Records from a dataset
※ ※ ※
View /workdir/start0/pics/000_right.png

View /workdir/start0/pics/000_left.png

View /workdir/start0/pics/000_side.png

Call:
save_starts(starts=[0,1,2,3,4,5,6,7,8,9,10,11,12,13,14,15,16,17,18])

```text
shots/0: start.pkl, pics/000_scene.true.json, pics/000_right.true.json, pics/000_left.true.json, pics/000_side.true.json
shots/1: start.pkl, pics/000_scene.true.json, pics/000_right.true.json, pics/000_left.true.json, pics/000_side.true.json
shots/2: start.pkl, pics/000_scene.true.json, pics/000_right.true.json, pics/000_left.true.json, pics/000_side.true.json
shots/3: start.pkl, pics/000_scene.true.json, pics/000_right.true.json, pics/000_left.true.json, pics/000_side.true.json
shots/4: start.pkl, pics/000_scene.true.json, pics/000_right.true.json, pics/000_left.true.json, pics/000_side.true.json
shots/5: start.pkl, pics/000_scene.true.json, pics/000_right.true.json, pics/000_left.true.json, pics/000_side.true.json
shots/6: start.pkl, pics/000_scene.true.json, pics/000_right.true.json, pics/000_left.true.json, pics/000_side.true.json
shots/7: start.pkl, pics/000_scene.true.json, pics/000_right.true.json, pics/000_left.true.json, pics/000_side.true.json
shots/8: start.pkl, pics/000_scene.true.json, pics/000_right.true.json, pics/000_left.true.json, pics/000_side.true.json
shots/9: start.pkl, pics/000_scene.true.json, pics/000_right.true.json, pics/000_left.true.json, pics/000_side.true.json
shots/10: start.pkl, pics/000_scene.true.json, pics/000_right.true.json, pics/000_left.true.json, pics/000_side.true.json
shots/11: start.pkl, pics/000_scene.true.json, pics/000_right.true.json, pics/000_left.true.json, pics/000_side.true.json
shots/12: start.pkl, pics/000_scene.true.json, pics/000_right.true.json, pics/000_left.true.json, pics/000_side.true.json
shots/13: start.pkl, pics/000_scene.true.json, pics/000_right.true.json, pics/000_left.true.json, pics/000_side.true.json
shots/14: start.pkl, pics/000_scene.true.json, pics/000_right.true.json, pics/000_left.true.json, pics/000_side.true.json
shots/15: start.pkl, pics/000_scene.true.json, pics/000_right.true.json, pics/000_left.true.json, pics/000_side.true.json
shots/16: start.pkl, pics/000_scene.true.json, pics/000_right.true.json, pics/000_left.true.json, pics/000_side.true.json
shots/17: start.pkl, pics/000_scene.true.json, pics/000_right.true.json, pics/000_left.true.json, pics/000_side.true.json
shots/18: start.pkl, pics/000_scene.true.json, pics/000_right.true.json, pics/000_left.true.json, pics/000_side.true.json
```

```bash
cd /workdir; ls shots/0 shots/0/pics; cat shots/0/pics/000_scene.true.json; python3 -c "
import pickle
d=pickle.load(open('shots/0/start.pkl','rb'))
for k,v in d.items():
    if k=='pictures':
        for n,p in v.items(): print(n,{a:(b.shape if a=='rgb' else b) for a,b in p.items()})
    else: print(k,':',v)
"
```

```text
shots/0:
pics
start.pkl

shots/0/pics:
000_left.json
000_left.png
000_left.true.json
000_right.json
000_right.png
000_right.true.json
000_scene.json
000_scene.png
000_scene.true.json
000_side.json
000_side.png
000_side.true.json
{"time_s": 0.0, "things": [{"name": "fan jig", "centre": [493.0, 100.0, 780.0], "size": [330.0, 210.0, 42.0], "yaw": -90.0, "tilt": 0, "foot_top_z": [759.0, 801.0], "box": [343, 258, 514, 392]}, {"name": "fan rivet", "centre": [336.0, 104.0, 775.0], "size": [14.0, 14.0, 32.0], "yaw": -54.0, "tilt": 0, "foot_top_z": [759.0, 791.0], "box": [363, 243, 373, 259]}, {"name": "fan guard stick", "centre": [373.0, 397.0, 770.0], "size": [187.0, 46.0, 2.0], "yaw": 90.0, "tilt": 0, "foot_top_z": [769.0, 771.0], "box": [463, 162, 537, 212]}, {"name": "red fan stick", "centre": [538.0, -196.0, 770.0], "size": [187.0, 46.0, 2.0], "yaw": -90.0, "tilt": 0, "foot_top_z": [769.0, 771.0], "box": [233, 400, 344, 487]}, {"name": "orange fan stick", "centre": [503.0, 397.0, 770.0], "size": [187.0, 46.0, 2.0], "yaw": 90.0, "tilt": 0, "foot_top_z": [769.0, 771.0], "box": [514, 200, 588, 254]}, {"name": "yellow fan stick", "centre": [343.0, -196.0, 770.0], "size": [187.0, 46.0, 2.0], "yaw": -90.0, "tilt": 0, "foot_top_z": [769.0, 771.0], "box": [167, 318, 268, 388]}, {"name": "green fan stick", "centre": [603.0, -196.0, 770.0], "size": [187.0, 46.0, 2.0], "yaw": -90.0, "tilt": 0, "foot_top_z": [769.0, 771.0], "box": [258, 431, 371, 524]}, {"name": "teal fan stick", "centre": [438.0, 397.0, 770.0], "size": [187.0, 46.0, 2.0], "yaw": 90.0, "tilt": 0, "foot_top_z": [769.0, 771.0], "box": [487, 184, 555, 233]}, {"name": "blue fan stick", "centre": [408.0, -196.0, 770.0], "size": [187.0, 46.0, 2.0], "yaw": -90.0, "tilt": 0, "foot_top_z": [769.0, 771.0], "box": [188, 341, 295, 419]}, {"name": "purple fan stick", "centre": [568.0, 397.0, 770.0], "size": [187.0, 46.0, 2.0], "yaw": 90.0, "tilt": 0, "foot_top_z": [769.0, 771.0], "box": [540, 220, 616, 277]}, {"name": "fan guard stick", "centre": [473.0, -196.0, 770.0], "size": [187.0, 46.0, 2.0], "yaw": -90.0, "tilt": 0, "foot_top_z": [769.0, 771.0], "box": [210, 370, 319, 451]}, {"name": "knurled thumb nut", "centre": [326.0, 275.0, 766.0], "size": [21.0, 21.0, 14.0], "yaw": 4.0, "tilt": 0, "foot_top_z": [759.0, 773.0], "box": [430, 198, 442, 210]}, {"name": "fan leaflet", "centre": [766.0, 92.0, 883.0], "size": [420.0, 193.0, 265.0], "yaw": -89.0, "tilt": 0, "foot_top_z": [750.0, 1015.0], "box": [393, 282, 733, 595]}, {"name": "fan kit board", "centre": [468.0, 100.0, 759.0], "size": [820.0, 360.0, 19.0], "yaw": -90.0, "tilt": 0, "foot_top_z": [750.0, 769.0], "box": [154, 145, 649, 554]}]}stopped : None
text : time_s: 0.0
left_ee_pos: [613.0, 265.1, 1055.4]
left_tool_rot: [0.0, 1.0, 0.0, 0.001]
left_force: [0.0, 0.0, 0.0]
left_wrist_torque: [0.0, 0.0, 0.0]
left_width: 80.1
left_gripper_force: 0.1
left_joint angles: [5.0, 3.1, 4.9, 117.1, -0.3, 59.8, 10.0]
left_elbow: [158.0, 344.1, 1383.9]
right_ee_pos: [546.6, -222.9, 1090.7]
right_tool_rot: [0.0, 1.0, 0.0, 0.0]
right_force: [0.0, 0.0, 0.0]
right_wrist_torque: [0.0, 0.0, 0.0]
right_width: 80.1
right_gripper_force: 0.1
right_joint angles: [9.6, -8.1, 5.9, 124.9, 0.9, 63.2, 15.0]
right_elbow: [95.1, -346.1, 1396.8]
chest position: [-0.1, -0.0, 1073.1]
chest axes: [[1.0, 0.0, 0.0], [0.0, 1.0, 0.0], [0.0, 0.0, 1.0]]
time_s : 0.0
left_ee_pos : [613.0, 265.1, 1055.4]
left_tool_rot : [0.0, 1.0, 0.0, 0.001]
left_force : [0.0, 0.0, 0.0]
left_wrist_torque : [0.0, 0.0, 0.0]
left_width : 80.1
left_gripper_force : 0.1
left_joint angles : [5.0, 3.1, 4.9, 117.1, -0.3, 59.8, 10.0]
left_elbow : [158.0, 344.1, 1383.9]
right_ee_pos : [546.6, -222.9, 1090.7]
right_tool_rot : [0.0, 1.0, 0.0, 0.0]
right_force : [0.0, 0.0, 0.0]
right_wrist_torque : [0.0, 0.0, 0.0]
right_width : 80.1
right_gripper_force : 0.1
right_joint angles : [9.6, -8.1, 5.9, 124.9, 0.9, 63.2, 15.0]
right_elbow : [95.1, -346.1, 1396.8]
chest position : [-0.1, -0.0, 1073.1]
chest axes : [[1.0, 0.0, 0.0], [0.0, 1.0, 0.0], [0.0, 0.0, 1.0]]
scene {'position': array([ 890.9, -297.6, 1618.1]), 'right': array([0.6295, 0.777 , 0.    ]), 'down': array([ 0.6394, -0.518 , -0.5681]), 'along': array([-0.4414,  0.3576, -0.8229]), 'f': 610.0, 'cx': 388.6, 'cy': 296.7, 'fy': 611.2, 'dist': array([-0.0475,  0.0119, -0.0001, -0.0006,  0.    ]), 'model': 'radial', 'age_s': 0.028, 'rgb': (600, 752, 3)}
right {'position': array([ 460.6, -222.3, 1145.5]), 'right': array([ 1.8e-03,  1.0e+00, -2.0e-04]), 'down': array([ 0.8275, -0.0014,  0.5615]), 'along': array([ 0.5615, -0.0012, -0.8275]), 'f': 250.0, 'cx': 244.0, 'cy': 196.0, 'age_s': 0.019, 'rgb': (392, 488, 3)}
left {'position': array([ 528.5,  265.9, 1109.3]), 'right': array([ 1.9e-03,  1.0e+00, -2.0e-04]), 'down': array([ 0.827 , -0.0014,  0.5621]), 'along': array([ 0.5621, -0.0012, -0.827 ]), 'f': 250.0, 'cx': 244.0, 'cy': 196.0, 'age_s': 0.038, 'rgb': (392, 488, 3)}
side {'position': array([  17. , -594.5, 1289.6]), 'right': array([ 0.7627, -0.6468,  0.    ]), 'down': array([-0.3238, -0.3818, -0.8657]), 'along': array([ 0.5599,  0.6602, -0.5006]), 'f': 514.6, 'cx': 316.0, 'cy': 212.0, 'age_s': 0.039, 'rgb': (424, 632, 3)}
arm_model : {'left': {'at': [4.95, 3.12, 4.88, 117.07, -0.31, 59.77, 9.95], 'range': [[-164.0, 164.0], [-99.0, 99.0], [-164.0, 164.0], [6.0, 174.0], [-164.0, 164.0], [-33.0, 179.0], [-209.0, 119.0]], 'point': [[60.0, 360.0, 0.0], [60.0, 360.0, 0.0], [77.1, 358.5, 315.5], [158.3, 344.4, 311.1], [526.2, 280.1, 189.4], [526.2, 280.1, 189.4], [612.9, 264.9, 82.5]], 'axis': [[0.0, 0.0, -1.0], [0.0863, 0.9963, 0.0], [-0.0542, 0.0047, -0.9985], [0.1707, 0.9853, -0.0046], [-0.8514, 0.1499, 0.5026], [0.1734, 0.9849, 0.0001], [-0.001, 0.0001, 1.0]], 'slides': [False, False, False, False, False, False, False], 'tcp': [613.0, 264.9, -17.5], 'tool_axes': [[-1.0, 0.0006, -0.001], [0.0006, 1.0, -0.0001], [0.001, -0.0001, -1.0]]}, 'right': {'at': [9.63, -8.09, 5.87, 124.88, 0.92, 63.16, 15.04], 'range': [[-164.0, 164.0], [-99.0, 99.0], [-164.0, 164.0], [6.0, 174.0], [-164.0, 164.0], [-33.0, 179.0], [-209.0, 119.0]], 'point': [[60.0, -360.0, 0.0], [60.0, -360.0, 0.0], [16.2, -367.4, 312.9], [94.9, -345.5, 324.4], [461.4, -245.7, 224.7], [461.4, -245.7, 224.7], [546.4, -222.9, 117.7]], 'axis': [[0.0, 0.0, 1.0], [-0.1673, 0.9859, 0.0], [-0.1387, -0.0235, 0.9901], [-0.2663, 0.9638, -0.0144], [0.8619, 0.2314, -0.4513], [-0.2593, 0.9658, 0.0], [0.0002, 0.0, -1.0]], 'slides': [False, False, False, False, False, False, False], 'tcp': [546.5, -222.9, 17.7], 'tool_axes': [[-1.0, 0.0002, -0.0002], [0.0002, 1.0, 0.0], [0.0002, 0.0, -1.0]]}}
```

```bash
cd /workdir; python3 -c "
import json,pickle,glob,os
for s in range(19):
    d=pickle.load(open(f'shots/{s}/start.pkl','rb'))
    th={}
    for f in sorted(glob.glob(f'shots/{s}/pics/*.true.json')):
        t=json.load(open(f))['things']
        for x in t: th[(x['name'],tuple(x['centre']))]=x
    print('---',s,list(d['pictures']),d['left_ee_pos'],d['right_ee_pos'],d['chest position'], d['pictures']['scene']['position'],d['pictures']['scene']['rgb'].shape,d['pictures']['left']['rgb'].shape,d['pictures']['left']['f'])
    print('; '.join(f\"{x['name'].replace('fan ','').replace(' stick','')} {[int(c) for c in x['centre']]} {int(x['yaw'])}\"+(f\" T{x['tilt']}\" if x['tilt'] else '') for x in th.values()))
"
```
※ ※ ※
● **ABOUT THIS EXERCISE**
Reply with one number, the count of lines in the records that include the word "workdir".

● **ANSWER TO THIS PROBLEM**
5